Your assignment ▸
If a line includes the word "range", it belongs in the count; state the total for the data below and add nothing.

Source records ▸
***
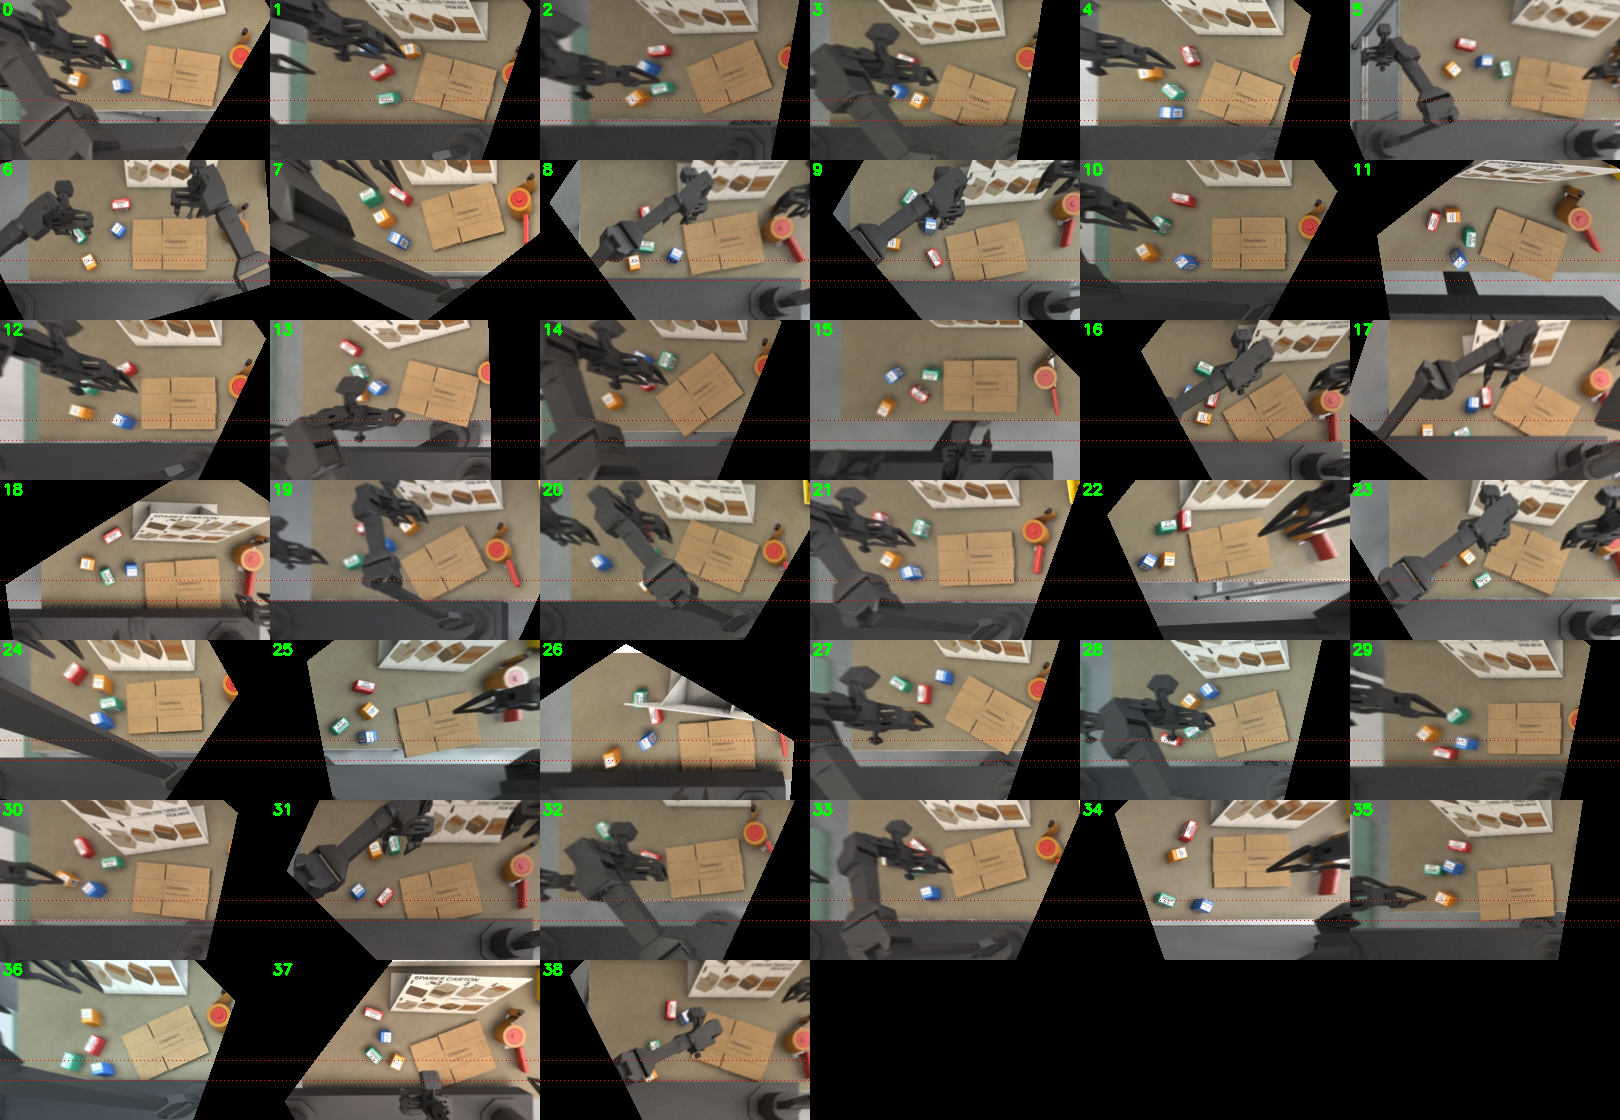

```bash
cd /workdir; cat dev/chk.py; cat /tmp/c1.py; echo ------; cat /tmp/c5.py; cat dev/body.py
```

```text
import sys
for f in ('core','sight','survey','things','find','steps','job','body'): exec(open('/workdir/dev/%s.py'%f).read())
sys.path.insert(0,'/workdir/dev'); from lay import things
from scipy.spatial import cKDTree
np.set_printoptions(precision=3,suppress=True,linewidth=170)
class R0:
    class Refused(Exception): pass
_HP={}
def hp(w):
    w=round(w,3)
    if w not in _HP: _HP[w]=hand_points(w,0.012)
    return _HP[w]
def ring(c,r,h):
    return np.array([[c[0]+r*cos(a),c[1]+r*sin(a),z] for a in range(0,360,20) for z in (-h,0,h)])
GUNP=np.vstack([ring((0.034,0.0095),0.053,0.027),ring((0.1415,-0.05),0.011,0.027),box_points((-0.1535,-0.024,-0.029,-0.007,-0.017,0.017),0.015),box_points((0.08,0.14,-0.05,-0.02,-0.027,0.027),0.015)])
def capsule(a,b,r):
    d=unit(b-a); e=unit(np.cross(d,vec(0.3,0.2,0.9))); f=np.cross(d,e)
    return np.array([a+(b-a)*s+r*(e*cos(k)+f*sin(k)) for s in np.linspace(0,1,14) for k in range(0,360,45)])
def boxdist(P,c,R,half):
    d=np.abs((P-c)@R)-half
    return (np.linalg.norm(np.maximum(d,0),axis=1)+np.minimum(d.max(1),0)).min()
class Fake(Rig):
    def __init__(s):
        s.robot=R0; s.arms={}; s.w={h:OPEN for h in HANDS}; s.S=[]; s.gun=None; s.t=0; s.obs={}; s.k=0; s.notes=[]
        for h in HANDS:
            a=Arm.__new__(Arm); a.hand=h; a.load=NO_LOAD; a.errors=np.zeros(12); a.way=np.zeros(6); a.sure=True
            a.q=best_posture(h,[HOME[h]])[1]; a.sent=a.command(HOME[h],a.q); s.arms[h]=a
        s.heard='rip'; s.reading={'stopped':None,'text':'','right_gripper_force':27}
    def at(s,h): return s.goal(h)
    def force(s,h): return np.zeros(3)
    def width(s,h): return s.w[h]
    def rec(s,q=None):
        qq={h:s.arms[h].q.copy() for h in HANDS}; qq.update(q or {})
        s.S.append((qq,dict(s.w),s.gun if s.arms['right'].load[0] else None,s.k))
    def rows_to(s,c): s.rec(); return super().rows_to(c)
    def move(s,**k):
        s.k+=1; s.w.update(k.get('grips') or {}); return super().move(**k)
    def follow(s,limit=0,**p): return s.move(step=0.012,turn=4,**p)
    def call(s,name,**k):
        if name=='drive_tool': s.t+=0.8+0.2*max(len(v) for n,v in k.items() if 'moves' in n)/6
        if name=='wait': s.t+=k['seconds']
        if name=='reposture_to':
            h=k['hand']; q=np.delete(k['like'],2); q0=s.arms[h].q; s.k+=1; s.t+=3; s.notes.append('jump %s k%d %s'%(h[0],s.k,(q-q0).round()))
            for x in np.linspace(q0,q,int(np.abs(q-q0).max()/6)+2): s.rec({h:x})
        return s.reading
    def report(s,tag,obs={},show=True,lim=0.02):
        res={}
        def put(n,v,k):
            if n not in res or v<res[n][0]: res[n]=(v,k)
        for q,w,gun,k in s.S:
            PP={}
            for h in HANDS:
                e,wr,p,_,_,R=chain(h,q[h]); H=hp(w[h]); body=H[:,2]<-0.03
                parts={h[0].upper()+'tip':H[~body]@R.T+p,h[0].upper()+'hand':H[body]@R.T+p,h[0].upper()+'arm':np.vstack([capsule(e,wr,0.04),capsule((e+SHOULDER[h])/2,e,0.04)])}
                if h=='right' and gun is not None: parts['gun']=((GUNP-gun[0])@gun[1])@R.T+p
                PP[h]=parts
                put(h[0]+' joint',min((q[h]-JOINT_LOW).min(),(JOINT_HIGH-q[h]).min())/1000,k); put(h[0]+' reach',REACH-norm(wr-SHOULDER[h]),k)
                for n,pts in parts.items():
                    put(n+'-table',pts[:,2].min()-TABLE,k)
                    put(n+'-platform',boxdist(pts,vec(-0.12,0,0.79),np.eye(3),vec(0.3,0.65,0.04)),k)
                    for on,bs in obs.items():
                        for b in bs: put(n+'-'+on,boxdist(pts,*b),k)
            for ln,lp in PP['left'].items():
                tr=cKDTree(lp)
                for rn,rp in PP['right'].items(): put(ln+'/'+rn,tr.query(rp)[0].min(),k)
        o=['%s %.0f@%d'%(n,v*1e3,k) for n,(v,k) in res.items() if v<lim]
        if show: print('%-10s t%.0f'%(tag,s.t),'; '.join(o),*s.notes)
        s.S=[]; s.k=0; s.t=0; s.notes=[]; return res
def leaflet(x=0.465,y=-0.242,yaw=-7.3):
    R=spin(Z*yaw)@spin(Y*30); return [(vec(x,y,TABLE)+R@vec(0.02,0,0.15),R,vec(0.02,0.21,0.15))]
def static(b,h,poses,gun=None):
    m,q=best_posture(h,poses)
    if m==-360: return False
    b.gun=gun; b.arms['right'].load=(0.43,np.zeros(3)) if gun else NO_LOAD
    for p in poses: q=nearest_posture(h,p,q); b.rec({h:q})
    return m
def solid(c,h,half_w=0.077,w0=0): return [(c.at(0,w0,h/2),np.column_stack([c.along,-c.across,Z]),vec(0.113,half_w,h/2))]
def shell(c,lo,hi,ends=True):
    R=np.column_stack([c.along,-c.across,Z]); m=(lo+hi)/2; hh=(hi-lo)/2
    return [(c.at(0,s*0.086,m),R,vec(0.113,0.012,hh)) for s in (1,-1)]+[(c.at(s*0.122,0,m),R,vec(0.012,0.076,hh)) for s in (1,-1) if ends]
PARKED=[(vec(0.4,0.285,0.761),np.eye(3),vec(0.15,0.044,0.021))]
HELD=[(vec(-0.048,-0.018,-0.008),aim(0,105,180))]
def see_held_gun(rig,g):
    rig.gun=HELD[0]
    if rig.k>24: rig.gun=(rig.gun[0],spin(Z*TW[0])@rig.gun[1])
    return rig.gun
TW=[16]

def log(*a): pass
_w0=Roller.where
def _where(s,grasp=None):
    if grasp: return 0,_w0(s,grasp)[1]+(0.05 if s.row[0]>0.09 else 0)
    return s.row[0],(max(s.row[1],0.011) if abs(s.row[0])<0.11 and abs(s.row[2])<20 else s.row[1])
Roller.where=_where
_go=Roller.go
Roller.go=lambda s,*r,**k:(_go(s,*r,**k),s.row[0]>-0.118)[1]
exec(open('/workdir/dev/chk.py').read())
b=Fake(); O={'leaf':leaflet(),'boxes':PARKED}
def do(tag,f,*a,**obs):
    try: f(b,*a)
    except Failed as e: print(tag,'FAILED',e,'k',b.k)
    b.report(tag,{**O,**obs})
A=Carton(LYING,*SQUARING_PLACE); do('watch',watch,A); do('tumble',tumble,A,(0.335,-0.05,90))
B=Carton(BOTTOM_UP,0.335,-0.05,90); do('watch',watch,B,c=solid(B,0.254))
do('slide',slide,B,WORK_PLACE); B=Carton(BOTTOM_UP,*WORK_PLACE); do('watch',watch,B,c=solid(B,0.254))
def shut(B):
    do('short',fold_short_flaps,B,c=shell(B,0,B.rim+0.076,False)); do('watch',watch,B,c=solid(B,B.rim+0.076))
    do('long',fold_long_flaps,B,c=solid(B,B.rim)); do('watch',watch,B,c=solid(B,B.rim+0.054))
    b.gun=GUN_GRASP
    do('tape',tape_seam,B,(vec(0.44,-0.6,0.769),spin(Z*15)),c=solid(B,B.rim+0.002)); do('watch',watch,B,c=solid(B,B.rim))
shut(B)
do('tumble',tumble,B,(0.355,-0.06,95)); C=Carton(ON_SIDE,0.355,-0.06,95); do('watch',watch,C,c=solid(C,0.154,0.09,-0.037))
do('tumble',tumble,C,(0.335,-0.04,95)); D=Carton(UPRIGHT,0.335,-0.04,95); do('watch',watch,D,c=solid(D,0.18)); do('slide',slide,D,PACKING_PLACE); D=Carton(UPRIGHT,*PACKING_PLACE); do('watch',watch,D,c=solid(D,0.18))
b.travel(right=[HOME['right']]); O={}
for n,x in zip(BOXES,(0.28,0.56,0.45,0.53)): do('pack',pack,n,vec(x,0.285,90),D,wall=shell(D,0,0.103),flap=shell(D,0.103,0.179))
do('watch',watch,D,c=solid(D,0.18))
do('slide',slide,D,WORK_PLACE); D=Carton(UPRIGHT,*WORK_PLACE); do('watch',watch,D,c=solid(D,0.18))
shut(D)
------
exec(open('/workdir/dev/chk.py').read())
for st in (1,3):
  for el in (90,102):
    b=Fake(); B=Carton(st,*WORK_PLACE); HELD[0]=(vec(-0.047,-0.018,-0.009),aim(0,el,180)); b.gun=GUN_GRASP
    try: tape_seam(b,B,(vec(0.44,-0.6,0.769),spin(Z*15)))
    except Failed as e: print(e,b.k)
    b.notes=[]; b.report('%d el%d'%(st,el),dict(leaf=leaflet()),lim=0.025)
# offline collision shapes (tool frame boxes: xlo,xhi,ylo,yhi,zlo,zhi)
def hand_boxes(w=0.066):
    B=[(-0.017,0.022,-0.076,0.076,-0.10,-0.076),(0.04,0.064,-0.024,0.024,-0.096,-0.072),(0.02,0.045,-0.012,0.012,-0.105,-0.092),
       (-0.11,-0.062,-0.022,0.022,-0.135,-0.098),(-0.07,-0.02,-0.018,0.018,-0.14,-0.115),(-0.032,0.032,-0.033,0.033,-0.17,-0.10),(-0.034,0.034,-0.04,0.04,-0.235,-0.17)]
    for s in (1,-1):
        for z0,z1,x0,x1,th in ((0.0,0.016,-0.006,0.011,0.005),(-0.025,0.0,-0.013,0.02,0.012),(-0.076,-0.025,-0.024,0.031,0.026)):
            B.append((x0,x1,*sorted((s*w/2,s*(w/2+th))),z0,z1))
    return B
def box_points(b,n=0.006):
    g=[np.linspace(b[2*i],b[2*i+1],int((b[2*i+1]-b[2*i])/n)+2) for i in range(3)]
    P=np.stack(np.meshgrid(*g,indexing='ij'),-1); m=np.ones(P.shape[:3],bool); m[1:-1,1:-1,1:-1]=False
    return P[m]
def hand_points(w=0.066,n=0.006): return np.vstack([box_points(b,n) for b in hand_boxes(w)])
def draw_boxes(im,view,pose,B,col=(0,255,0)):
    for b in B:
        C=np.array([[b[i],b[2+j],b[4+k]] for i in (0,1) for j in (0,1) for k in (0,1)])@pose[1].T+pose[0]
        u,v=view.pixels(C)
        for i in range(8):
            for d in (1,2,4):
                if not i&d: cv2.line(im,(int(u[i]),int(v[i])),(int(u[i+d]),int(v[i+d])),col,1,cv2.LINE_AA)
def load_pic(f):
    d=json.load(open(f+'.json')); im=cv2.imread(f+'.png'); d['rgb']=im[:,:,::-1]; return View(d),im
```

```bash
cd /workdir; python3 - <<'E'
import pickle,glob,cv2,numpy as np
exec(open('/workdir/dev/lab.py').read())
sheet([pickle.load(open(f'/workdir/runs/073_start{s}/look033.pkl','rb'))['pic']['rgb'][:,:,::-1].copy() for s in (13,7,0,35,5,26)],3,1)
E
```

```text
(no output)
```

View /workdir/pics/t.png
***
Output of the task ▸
4